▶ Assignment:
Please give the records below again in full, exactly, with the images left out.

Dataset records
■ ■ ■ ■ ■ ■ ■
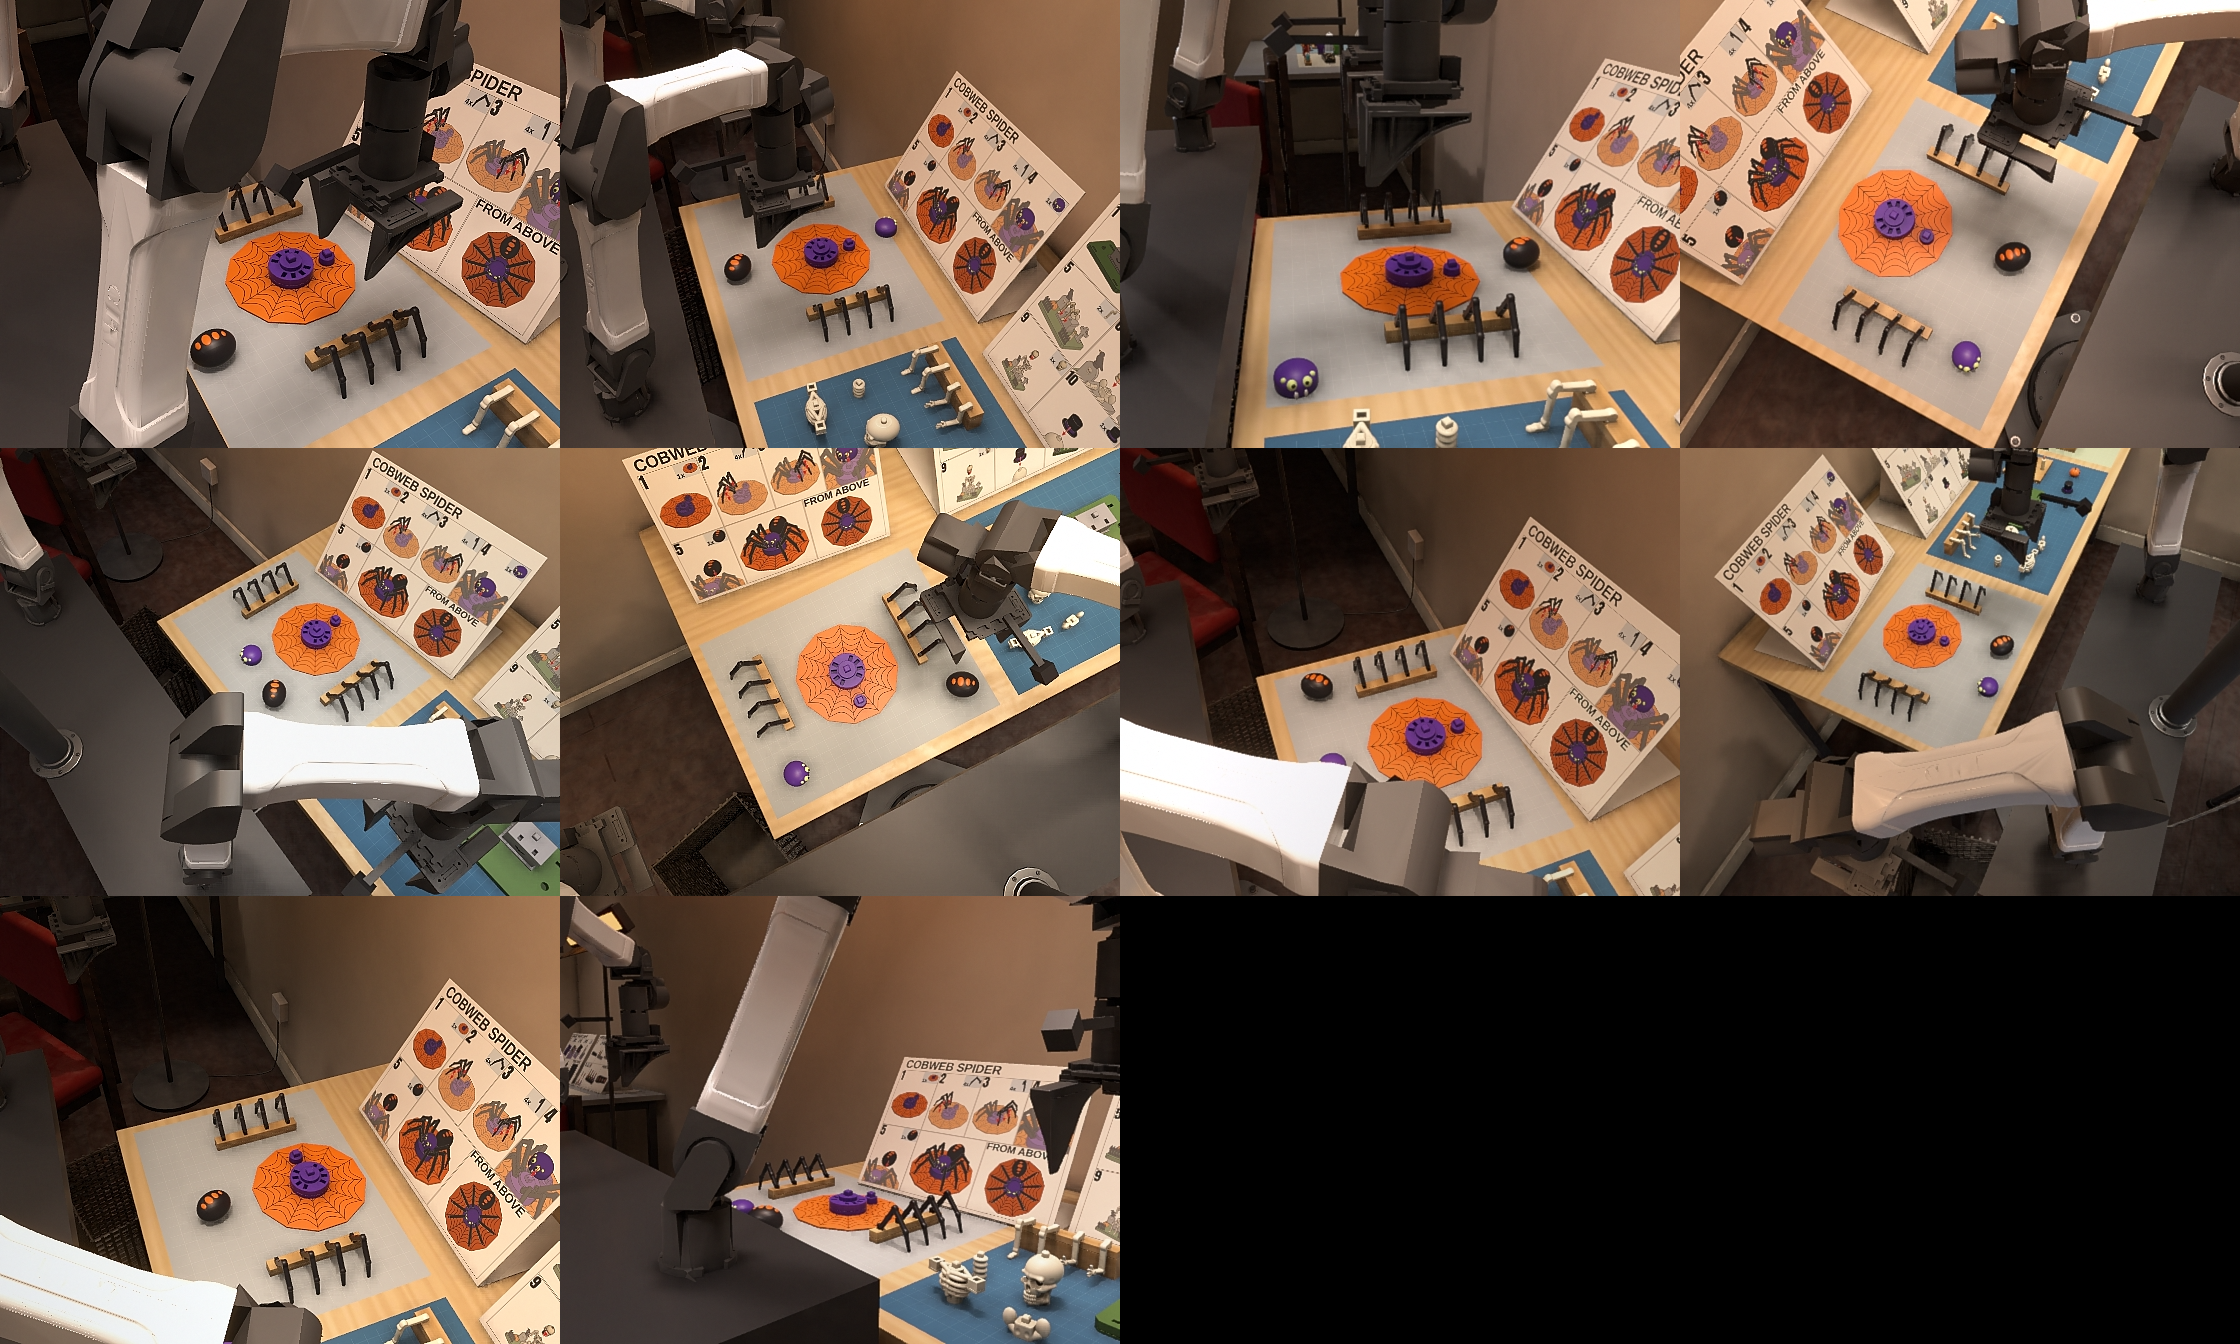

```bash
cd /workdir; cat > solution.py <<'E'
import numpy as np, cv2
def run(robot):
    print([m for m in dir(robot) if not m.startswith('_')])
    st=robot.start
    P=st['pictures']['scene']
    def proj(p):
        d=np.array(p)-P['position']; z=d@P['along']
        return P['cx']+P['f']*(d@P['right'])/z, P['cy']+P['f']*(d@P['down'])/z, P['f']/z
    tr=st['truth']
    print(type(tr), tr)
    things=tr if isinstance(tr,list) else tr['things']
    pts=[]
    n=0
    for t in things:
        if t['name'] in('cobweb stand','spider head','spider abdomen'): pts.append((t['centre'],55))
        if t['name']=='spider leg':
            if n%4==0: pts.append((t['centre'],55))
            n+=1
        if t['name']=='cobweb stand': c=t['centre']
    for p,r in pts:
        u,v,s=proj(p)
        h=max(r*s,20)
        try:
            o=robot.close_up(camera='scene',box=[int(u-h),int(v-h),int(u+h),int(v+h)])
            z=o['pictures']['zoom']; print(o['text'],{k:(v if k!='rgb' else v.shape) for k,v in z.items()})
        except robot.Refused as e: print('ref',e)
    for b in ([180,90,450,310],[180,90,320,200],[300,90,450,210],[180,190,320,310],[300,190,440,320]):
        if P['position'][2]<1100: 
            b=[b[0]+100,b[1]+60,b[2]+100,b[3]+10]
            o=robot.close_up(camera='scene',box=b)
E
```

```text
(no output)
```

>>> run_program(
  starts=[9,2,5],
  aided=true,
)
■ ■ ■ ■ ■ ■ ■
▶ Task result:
```bash
cd /workdir; cat > solution.py <<'E'
import numpy as np, cv2
def run(robot):
    print([m for m in dir(robot) if not m.startswith('_')])
    st=robot.start
    P=st['pictures']['scene']
    def proj(p):
        d=np.array(p)-P['position']; z=d@P['along']
        return P['cx']+P['f']*(d@P['right'])/z, P['cy']+P['f']*(d@P['down'])/z, P['f']/z
    tr=st['truth']
    print(type(tr), tr)
    things=tr if isinstance(tr,list) else tr['things']
    pts=[]
    n=0
    for t in things:
        if t['name'] in('cobweb stand','spider head','spider abdomen'): pts.append((t['centre'],55))
        if t['name']=='spider leg':
            if n%4==0: pts.append((t['centre'],55))
            n+=1
        if t['name']=='cobweb stand': c=t['centre']
    for p,r in pts:
        u,v,s=proj(p)
        h=max(r*s,20)
        try:
            o=robot.close_up(camera='scene',box=[int(u-h),int(v-h),int(u+h),int(v+h)])
            z=o['pictures']['zoom']; print(o['text'],{k:(v if k!='rgb' else v.shape) for k,v in z.items()})
        except robot.Refused as e: print('ref',e)
    for b in ([180,90,450,310],[180,90,320,200],[300,90,450,210],[180,190,320,310],[300,190,440,320]):
        if P['position'][2]<1100: 
            b=[b[0]+100,b[1]+60,b[2]+100,b[3]+10]
            o=robot.close_up(camera='scene',box=b)
E
```

```text
(no output)
```

>>> run_program(
  starts=[9,2,5],
  aided=true,
)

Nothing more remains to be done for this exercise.